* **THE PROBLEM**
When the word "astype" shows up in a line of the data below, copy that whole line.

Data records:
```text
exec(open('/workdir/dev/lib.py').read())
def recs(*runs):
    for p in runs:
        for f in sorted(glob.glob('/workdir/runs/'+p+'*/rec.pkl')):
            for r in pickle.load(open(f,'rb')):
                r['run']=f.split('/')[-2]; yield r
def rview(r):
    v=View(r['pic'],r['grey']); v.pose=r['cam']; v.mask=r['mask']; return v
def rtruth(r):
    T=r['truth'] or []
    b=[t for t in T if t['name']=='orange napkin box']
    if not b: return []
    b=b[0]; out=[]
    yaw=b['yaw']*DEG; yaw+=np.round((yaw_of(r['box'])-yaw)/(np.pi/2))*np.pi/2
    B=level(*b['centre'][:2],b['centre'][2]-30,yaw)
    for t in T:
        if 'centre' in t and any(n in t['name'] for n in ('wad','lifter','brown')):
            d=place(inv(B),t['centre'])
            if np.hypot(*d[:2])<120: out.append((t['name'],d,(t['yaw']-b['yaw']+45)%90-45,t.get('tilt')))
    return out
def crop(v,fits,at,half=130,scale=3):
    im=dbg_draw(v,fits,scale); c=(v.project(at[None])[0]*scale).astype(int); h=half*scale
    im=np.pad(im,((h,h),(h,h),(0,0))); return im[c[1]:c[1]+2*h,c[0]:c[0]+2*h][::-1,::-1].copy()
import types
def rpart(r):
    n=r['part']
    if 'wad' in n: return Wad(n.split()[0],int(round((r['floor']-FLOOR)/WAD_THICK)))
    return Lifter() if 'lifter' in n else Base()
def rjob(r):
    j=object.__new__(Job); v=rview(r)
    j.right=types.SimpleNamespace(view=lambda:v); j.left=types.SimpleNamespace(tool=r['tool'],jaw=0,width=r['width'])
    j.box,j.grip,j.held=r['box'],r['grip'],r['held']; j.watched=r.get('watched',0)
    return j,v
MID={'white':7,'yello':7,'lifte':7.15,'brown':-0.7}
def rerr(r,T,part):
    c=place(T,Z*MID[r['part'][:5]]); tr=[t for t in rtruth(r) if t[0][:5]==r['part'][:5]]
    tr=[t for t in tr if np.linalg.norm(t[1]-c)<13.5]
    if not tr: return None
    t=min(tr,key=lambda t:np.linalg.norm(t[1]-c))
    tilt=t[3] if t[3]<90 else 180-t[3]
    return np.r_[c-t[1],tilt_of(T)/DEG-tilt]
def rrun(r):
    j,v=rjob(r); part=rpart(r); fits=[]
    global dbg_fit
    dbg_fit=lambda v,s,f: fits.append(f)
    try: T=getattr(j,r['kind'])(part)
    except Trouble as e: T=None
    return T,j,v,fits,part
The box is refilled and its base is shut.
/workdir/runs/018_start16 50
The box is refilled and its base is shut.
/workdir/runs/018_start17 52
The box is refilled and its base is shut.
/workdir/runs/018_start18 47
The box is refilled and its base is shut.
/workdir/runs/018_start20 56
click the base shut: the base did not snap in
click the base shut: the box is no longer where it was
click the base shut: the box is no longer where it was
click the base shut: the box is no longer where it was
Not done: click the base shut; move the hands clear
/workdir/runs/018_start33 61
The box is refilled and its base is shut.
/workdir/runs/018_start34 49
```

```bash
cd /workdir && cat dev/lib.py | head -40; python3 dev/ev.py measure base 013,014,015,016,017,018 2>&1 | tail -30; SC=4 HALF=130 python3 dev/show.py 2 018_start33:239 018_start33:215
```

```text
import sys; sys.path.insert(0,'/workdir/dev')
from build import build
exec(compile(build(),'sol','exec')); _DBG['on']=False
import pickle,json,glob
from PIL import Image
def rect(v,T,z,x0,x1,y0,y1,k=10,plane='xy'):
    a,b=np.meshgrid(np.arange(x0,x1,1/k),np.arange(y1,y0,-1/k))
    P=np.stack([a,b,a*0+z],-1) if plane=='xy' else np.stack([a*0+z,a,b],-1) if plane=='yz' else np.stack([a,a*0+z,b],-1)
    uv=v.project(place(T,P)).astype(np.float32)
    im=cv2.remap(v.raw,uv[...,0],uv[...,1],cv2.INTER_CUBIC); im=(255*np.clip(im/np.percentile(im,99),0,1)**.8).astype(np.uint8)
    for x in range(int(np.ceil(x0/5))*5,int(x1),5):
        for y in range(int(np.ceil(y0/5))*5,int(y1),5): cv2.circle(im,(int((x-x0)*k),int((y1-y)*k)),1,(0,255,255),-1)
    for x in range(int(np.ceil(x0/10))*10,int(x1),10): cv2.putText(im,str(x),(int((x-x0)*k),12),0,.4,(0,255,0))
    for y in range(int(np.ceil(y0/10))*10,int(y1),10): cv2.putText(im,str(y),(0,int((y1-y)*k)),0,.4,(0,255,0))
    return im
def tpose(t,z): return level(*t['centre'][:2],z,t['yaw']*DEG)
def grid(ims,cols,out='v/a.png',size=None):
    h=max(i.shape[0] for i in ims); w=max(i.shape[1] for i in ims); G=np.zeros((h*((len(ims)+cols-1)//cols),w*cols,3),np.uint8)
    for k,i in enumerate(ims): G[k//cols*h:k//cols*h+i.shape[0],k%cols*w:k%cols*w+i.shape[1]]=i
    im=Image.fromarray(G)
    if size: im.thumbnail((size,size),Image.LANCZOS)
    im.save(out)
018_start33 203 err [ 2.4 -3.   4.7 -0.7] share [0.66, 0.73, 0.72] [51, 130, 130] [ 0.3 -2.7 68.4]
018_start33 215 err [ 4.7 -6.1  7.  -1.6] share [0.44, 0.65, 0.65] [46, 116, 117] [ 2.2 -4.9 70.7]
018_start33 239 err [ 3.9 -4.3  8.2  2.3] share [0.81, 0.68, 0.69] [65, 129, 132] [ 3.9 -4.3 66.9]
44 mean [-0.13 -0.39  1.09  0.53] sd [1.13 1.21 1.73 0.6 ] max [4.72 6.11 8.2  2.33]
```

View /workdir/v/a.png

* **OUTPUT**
    im=dbg_draw(v,fits,scale); c=(v.project(at[None])[0]*scale).astype(int); h=half*scale
    uv=v.project(place(T,P)).astype(np.float32)
    im=cv2.remap(v.raw,uv[...,0],uv[...,1],cv2.INTER_CUBIC); im=(255*np.clip(im/np.percentile(im,99),0,1)**.8).astype(np.uint8)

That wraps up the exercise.